Will the Federal Reserve pivot in time to save construction workers? We have discussed this topic for some time now because, for the first time in a while, single-family permits are falling and 5-unit permits are already in recession. This is key because, traditionally, residential construction workers are the first to lose their jobs before every recession since higher mortgage rates hit housing first.
Now that new home sales are trending lower, with fewer permits, are we getting closer to the end of this cycle? New home sales aren’t collapsing but they’re not growing anymore either, so the ball is in the Fed’s court now.
From Census: New Home Sales: Sales of new single-family houses in June 2024 were at a seasonally adjusted annual rate of 617,000, according to estimates released jointly today by the U.S. Census Bureau and the Department of Housing and Urban Development. This is 0.6 percent (±14.6 percent)* below the revised May rate of 621,000 and is 7.4 percent (±15.2 percent)* below the June 2023 estimate of 666,000.
The new home sales market isn’t collapsing and the big, publicly traded builders still have enough excess gross profit margins to pay down mortgage rates if needed. However, we have limits here because not every builder is the same. We wrote about this after the last housing starts report.
So the question is, will rates come down to help the builders sell and build more homes? The ball is in the Fed’s court — they’re seeing the same thing I am, so it’s a public policy choice at this stage.
Active inventory above pre-COVID-19 levels
The new home sales market doesn’t provide millions of active completed homes for sale, but we are currently back above the pre-COVID-19 levels. Now, 102,000 homes doesn’t sound like a lot, but builders will not be rushing to the table with permits with mortgage rates at this level. Remember, they’re not the March of Dimes; they’re here to make money. Now that permits are falling for both single-family and five units, lines are being drawn in the sand about the future of construction labor.
Monthly supply: 9.3 months
For Sale Inventory and Months’ Supply: The seasonally-adjusted estimate of new houses for sale at the end of June was 476,000. This represents a supply of 9.3 months at the current sales rate.
The monthly supply in the previous month was revised to a lower level, so it ticked up just a tad.
I have a model for the builders regarding the monthly supply. In more traditional markets, when the monthly supply is above 6.5 months, the builders will pause on permits if they’re unsure about new home sales. Last year, they were more confident in sales and allowed permits to grow even with a high monthly supply, but this year, not so much.
Here’s my model for understanding the builders:
When supply is 4.3 months and below, this is an excellent market for builders.
When supply is 4.4-6.4 months, this is just an OK market for builders. They will build as long as new home sales are growing.
When supply is over 6.5 months, the builders will pause construction.
Breakdown of supply data
When discussing the monthly supply of new homes, we never mix that with the existing inventory unless we’re talking about homes completed and available for sale. Since most of the supply is under construction, that supply doesn’t equal an actual home you can buy and move into today.

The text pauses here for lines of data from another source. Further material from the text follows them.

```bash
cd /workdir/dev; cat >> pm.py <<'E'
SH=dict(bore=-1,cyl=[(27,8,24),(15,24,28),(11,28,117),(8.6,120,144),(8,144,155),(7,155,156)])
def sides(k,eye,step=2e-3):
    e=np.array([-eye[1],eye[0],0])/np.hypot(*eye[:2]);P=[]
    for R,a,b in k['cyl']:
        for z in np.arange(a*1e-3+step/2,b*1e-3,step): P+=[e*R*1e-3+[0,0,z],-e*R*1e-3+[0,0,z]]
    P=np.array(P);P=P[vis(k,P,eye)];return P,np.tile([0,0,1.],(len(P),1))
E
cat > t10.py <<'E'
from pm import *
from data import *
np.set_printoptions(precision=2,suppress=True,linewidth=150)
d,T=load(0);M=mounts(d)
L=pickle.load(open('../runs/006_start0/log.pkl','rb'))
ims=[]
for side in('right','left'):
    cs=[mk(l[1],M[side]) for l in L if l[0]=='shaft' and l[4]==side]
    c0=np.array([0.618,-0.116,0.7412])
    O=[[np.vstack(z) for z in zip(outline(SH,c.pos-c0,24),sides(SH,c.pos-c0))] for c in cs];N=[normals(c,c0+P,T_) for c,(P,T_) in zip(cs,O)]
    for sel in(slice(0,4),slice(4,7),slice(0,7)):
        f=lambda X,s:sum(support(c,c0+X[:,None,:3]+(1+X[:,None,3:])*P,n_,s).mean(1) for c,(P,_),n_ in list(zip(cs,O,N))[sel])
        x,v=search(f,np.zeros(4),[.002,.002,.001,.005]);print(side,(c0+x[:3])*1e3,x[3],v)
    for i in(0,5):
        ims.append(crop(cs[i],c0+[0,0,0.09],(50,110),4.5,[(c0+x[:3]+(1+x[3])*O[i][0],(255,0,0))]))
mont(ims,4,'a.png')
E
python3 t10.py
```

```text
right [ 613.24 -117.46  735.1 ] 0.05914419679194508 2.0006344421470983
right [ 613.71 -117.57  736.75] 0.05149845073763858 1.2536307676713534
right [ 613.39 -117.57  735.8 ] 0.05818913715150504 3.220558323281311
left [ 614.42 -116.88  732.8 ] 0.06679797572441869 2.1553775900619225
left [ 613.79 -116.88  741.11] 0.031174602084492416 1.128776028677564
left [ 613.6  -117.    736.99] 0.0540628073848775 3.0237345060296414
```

Also, we have had abnormal levels of homes under construction; a record-high level of dwellings have not even been started yet. So, it’s not shocking that permits aren’t being issued with the downtrend in new home sales and more inventory in the pipeline. The builders need confidence that they can sell these homes when ready.
Remember that not all builders are the same; many smaller builders don’t have the luxury of paying down mortgage rates for their buyers. Here’s the breakdown of supply:
102K completed homes for sale = 2.0 months
274K homes under construction = 5.3 months
100K homes not started yet = 1.9 months
Today’s new home sales report isn’t a surprise, but it isn’t the most positive news. If this trend continues and single-family permits keep falling, construction workers will be at a higher risk of layoffs once building is complete on single-family and 5-unit construction. New home sales aren’t collapsing,and we aren’t seeing a major escalation in cancellation rates. However, unless mortgage rates fall, it will become more and more of an issue.
The one positive spin today is that new home sales are historically low and aren’t working from an elevated level like the peak we saw in 2005. At that point, sales were running at 1.4 million, so this situation can be managed better in this cycle than that one. However, not all builders have significant profit margins, and smaller builders have been showing more concern lately.